Figures 11(a), 11(b), and 11(c) present the histogram of frequency of water level changes for point 1, located upstream. It can be seen that the percentage of water level changes reaches 7% under 15% change (scenario 3) in the downstream boundary [Fig. 11(c)], while the maximum distribution of water level under 5% change (scenario 1) is 3% [Fig. 11(a)]. This means that the higher changes in the downstream boundary conditions affect more water level time series in point 1. Additionally, if imposed downstream water level variations are 5% (scenario 1), 10% (scenario 2), and 15% (scenario 3), [Fig. 11(j), 11(k), and 11(l)], the corresponding water level variations in point 1 will reach maximum water level variations of 3%, 5%, and 7%, respectively [Fig. 11(a), 11(b), and 11(c)].

Similar to point 1, the histogram of point 2 has the greatest spread under 15% change in the downstream boundary (scenario 3) [Fig. 11(l)] as the water level variations reach 15% [Fig. 11(f)], while the 5% changes in downstream [Fig. 11(j)] lead to maximum variations of 8% for point 2 [Fig. 12(d)]. At point 2, the water level varies by 8%, 12%, and 15% [Fig. 11(d), 11(e), and 11(f)] when the downstream boundary is changed by 5%, 10%, and 15%, respectively. According to Figs. 11(g), 11(h), and 11(i), the same trend can also be seen for point 3, as the maximum water level variation can potentially reach 11%, 14%, and 17% under 5% [Fig. 11(j)], 10% [Fig. 11(k)], and 15% [Fig. 11(l)] changes in the downstream boundary, respectively. This indicates that under the condition of changing tide levels, point 3 shows much greater water level variations, which is the result of narrow river width at this point.

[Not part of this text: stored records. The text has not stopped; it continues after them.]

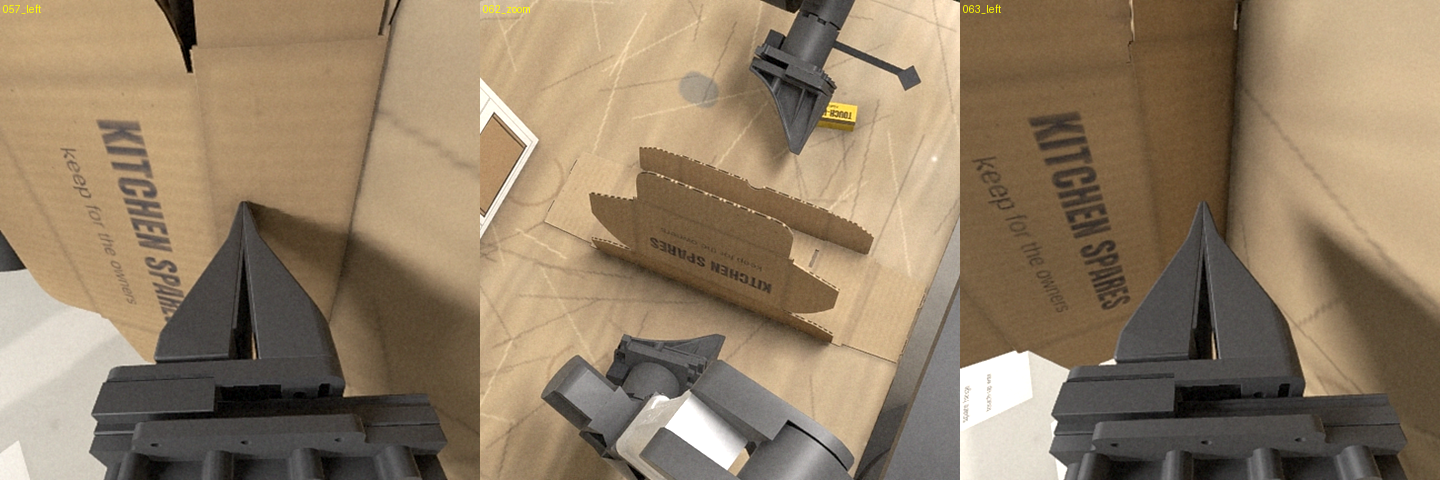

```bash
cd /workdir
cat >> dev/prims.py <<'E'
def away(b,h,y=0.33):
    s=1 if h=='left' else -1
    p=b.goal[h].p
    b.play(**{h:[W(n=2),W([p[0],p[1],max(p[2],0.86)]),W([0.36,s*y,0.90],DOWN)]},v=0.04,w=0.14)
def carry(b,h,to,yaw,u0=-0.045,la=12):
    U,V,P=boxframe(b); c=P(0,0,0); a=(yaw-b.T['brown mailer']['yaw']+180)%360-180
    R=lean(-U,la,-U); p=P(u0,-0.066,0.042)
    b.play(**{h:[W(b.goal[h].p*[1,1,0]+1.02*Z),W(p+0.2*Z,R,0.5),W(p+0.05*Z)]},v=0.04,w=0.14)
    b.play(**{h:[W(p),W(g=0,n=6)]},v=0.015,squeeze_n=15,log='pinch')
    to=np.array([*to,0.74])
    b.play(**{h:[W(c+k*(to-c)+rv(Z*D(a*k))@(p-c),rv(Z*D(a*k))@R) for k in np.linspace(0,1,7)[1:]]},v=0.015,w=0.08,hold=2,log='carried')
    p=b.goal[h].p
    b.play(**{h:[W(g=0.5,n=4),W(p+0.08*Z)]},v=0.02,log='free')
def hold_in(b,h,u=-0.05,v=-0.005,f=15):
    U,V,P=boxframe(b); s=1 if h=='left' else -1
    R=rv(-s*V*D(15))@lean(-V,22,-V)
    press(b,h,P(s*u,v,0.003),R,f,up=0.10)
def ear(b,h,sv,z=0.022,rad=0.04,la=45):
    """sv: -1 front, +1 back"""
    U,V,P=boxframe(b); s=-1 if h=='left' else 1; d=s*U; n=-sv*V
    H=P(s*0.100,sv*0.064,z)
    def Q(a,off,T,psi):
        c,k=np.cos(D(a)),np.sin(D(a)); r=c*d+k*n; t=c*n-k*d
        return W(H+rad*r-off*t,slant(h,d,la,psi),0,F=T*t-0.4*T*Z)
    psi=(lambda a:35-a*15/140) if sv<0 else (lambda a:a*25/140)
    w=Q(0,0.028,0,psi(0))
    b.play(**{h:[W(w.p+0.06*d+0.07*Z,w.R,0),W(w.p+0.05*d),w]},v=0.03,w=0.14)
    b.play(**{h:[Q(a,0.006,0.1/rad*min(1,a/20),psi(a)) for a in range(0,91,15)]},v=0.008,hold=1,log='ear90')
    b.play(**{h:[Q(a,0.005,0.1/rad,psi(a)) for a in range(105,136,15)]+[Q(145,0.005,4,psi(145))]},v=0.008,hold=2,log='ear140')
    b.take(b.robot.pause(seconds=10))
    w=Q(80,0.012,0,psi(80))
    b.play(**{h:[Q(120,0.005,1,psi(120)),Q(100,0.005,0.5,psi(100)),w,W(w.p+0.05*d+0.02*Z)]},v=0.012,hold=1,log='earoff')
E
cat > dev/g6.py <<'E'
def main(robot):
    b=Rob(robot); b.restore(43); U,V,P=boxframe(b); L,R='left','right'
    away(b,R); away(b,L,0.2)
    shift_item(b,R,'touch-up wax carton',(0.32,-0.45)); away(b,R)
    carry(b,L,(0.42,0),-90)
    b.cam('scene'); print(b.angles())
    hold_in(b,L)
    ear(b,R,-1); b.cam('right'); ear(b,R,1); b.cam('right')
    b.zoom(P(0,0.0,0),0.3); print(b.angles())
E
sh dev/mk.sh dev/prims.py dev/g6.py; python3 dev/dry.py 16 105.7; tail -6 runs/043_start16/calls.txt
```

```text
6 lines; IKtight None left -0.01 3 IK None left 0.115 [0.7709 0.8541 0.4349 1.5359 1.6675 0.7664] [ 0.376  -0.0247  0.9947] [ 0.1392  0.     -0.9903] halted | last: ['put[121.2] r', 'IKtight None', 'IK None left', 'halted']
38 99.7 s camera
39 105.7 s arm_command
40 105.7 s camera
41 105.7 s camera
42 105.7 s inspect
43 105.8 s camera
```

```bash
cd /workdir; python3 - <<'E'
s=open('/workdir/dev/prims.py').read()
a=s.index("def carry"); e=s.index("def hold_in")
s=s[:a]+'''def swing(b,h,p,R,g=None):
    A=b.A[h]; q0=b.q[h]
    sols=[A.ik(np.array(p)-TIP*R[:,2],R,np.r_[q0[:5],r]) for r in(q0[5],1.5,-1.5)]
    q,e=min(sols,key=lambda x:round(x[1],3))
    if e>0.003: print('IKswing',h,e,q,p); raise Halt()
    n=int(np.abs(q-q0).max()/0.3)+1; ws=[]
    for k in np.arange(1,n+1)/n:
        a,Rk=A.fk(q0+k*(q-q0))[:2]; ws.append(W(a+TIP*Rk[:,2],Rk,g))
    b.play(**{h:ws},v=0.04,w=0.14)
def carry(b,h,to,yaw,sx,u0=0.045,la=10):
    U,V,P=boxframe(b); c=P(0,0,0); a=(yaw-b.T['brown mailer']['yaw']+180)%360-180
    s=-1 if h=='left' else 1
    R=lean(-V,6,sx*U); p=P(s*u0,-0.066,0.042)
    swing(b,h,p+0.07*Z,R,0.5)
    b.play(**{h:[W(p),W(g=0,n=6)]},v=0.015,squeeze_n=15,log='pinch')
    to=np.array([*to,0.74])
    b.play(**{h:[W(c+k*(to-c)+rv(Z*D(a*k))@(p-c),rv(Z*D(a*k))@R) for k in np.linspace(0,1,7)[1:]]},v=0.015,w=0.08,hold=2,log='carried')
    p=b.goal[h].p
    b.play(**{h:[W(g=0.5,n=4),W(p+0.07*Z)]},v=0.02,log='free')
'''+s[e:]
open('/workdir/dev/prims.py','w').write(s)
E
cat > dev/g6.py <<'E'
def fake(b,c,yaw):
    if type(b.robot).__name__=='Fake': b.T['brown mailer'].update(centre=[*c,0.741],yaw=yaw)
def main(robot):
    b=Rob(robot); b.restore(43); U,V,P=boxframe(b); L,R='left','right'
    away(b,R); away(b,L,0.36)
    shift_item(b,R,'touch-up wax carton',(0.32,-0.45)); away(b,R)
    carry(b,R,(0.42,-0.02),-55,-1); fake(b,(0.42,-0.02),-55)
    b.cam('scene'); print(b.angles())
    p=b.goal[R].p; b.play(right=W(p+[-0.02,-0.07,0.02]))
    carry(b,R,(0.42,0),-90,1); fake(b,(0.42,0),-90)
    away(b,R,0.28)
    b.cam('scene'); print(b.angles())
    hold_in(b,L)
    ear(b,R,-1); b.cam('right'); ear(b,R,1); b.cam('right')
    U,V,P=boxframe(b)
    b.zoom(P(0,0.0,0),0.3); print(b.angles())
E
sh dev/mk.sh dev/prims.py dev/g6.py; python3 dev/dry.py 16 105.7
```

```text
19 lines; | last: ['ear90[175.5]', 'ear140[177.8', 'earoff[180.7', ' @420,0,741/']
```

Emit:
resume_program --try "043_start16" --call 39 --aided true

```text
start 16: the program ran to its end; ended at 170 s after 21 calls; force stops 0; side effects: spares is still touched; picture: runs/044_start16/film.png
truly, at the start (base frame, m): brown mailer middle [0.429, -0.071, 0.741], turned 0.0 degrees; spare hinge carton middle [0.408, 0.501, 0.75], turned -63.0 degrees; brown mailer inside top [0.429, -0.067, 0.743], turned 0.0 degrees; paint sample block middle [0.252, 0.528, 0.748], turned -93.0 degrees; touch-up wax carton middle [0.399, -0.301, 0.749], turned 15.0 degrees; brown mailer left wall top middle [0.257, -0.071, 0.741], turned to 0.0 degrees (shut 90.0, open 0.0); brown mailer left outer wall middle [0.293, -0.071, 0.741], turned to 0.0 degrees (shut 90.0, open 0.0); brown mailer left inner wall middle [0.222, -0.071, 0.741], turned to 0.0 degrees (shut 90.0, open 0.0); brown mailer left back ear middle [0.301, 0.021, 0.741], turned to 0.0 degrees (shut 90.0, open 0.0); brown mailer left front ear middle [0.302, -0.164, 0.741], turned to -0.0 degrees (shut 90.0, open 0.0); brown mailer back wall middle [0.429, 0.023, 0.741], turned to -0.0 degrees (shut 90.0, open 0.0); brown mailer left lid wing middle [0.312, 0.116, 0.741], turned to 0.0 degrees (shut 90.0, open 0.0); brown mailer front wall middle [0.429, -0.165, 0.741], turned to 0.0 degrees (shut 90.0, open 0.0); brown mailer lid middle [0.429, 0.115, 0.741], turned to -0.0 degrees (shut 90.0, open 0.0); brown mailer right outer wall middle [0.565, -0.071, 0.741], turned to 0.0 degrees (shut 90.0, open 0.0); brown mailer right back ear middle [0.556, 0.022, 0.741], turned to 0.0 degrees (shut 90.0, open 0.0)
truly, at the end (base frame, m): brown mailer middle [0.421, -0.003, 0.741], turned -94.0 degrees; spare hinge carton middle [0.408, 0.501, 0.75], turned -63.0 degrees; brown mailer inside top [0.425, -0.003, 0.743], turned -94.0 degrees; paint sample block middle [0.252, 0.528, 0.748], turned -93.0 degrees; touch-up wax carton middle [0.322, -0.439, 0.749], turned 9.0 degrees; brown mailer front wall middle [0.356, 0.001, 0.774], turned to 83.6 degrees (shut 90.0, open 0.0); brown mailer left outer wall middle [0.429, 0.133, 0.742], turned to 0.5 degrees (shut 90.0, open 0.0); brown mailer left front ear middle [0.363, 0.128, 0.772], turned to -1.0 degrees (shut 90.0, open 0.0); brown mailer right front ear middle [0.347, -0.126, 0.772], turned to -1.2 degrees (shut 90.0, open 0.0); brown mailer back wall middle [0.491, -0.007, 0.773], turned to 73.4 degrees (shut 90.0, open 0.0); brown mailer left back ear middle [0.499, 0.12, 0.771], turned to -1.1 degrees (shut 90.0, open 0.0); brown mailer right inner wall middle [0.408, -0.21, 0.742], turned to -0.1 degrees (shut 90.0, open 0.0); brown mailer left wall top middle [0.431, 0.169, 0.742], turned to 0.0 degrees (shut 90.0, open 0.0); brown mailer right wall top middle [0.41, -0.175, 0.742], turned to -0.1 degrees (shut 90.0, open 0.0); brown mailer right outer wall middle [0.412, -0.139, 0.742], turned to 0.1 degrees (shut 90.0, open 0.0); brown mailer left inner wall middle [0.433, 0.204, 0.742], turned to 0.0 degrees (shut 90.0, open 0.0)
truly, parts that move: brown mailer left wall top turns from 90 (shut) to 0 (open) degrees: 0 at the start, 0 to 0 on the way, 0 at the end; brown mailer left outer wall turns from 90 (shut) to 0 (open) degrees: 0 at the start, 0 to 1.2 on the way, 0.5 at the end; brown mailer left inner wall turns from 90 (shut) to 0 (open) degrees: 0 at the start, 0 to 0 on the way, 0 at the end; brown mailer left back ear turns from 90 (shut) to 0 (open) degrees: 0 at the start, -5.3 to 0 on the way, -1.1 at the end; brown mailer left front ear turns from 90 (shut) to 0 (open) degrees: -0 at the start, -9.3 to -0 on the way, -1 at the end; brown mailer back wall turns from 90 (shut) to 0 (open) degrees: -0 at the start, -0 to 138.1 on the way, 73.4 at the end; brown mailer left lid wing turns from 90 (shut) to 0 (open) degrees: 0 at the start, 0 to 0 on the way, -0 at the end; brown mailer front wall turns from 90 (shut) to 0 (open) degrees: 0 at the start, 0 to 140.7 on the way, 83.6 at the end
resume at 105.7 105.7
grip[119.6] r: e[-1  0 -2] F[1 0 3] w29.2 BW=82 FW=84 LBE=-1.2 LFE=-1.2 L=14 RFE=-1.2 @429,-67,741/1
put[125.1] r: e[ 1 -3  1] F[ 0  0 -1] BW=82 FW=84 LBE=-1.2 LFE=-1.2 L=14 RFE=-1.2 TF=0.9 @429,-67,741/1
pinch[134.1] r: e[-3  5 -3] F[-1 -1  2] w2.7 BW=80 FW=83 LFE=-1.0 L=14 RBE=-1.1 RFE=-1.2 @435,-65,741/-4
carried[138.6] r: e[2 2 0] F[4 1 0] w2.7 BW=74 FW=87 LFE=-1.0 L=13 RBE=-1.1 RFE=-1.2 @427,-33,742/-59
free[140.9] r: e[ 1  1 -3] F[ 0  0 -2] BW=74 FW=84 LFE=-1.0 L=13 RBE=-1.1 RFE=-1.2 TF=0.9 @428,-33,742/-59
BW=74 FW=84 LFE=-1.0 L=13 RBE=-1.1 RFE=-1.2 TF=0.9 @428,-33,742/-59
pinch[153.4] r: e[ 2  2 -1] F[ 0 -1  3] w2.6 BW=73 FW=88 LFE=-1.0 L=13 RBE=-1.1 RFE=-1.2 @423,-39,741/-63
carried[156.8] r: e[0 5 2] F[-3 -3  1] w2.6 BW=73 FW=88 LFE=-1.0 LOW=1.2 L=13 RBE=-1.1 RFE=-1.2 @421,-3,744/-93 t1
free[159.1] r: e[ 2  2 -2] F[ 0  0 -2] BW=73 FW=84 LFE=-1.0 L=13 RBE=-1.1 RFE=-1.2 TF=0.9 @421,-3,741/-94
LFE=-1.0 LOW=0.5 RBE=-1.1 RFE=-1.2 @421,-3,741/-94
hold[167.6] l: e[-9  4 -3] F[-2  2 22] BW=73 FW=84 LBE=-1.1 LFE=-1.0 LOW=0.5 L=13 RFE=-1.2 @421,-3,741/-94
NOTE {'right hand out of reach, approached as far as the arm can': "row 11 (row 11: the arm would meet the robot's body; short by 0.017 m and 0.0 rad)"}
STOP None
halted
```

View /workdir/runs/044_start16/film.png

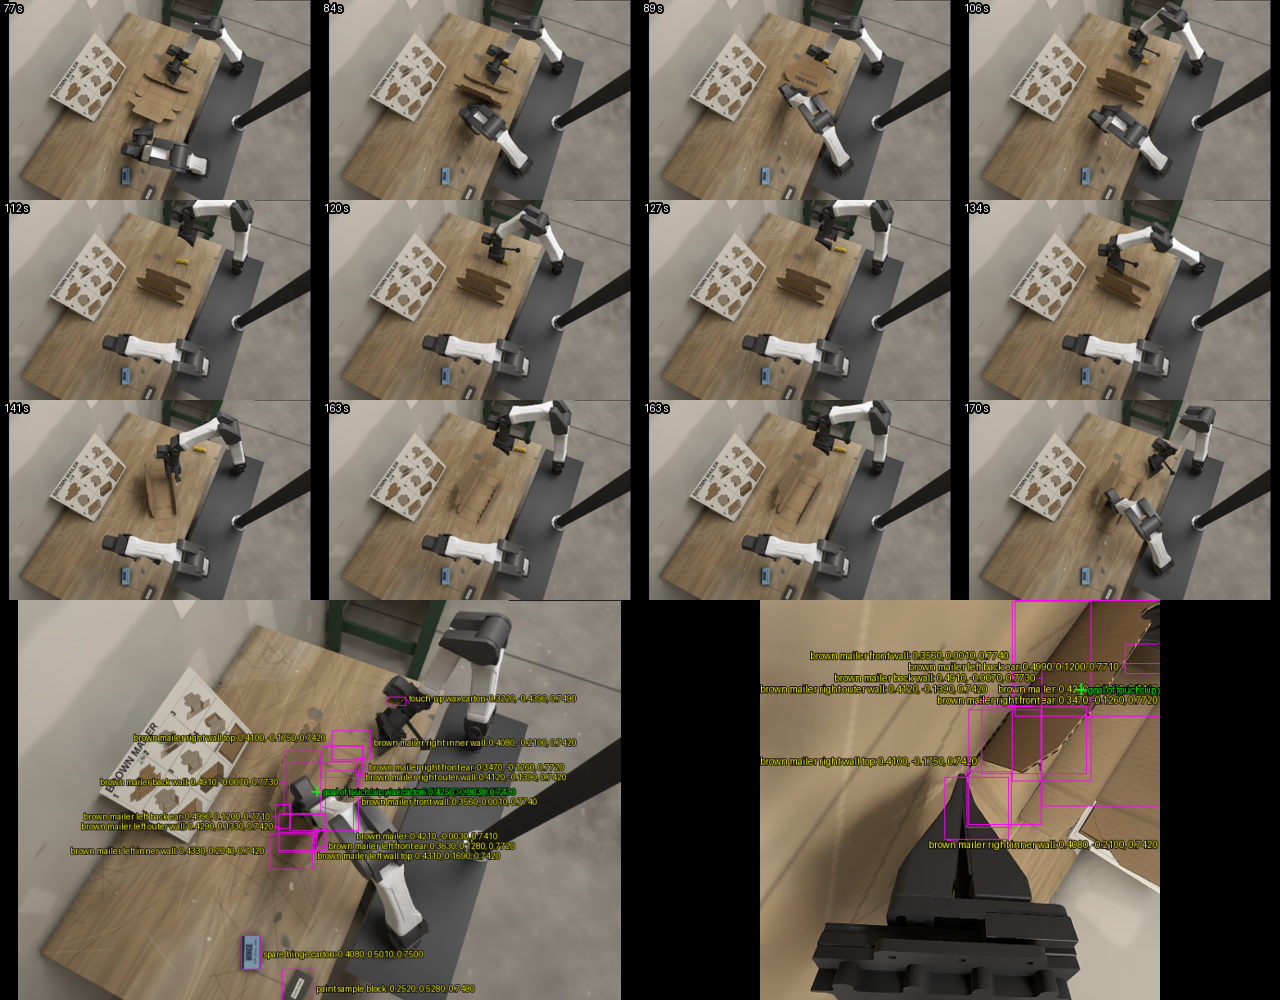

Comparing the water level variations of the three points [Fig. 11(a), 11(d), and 11(g)] with the 5% change in the downstream boundary (scenario 1) [Fig. 11(j)], the higher percentages of data (approximately 80%) show water level variations between 0% and 1% in point 1 [Fig. 11(a)], while almost 30% of data in point 2 [Fig. 11(d)] and 20% of data in point 3 [Fig. 11(g)] have water level variations between 0% and 1%. It can be concluded that variations in the downstream boundary have minimal impact on upstream and stronger impact on neighbouring locations.

Figures 12(a), 12(b), and 12(c) indicate the changes of water level in the upstream boundary conditions (input data) under 5% (scenario 4), 10% (scenario 5), and 15% (scenario 6) change over 24/1/2012 3:00 AM–26/1/2012 22:00 PM period, respectively. Given that random numbers were applied to generate stochastic changes in the boundary, one of the bars has zero value [Fig. 12(c)], which means no data is changing in this specific range (8%–9%). This occurs due to the small number of changes over the limited period of the flood event (68 h). Figures 12(d), 12(e), and 12(f) show the frequency of changes at point 1 under 5%, 10%, and 15% change, respectively. It can be seen that the maximum percentages of water level variations are 3% [Fig. 12(d)], 7% [Fig. 12(e)], and 10% [Fig. 12(f)] under 5%, 10%, and 15% change of the upstream boundary, respectively. Similar trends can be identified for points 2 and 3 as well. Therefore, based on the histogram of each point, it is concluded that there is greater distribution of the water level variations with the increased changes in the upstream boundary.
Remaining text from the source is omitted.